Trincea e follia nella prima guerra mondiale

 

 

 

 

“La trincea divenne una nuova comunità, separata dal resto del paese, dove si viveva tra ansie, sofferenze mescolate a momenti di serenità, che potevano essere date dal canto di un uccello, dallo sguardo dato a paesaggi che in assenza della guerra, sarebbero apparsi stupendamente coinvolgenti, dalla scrittura e dalla lettura….” ( F. Tarozzi – Parole e immagini della grande guerra).

 

“Ero sfinito, ma non riuscivo a prendere sonno. Il professore di greco venne a trovarmi. Egli era depresso. Anche il suo battaglione aveva attaccato, più a sinistra, ed era stato distrutto, come il nostro. Egli mi parlava con gli occhi chiusi.

-Io ho paura di diventare pazzo, mi disse. Io divento pazzo. Un giorno o l’altro io mi uccido. Bisogna uccidersi.

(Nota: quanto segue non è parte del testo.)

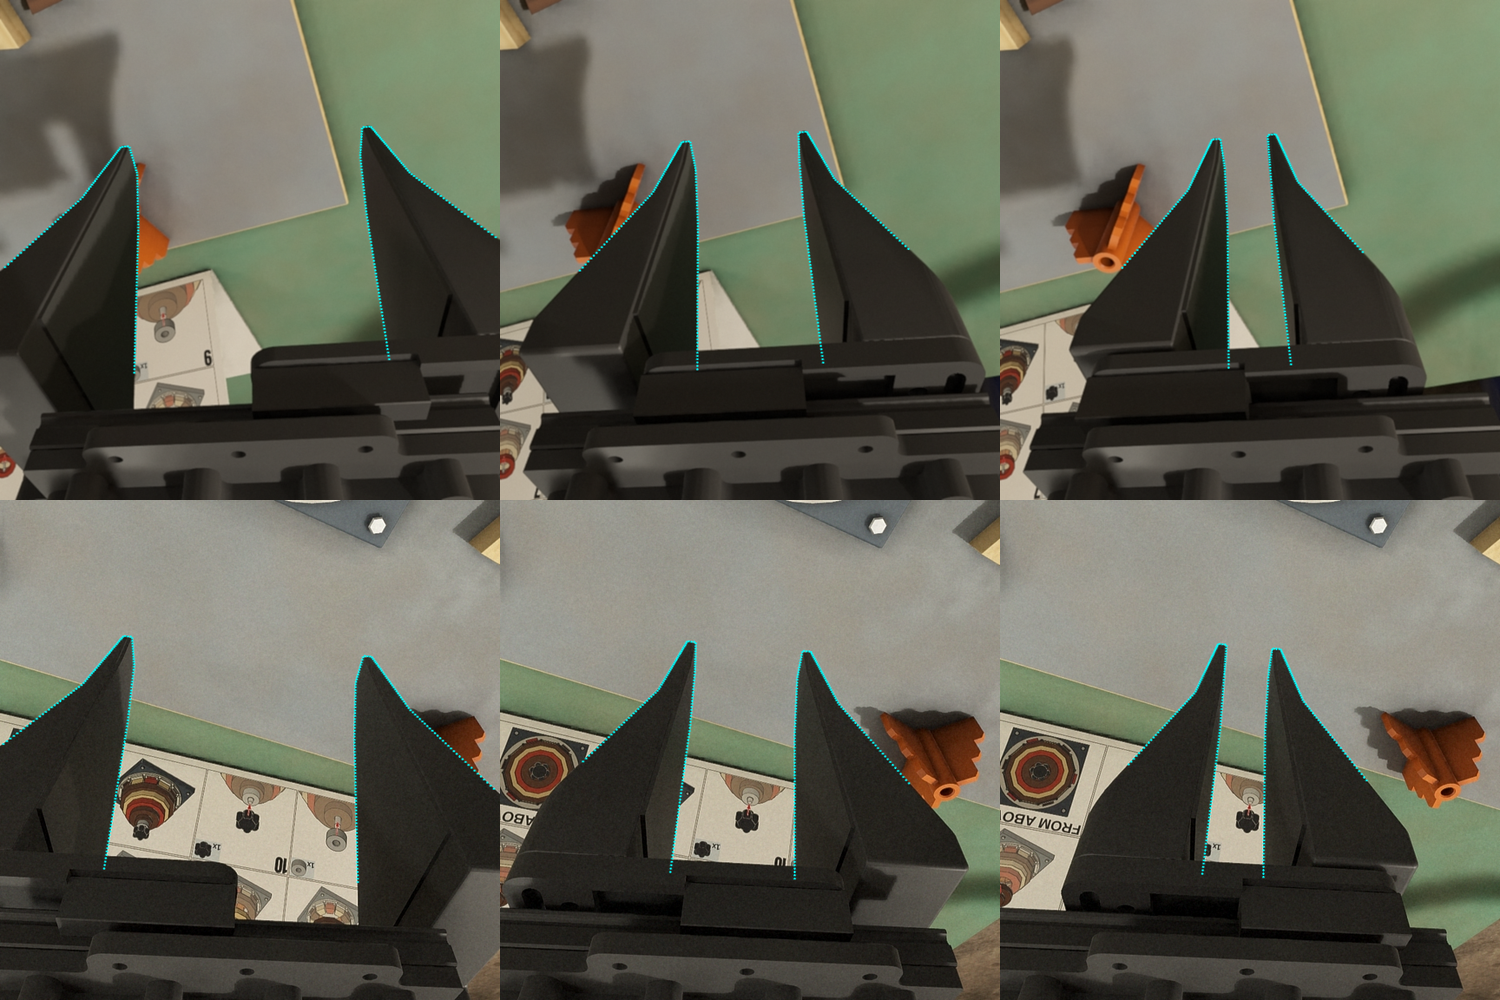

Io non seppi dirgli niente. Anch’io sentivo delle ondate di follia avvicinarsi e sparire. A tratti, sentivo il cervello sciaguattare nella scatola cranica, come l’acqua agitata in una bottiglia. “

( Emilio Lussu – Un anno sull’altipiano).

 

 

E’ esistita la follia tra i soldati al fronte?  Difficile dubitarne.

Quel tipo di follia fu certamente il risultato che i soldati in combattimento manifestarono di fronte alla sempre crescente complessità della guerra.

Soldati affamati e male equipaggiati, terrorizzati dalla vita miserabile in trincea, soggetti a ordini spesso contradditori dei loro superiori.

Ribellarsi apertamente significava finire davanti al plotone di esecuzione e allora il rifiuto di quella vita finiva per manifestarsi attraverso la malattia mentale.

Ma il numero di quelli che riuscivano a farsi ricoverare in qualche manicomio è stato esiguo. La stragrande maggioranza continuò a essere ritenuta idonea alla guerra.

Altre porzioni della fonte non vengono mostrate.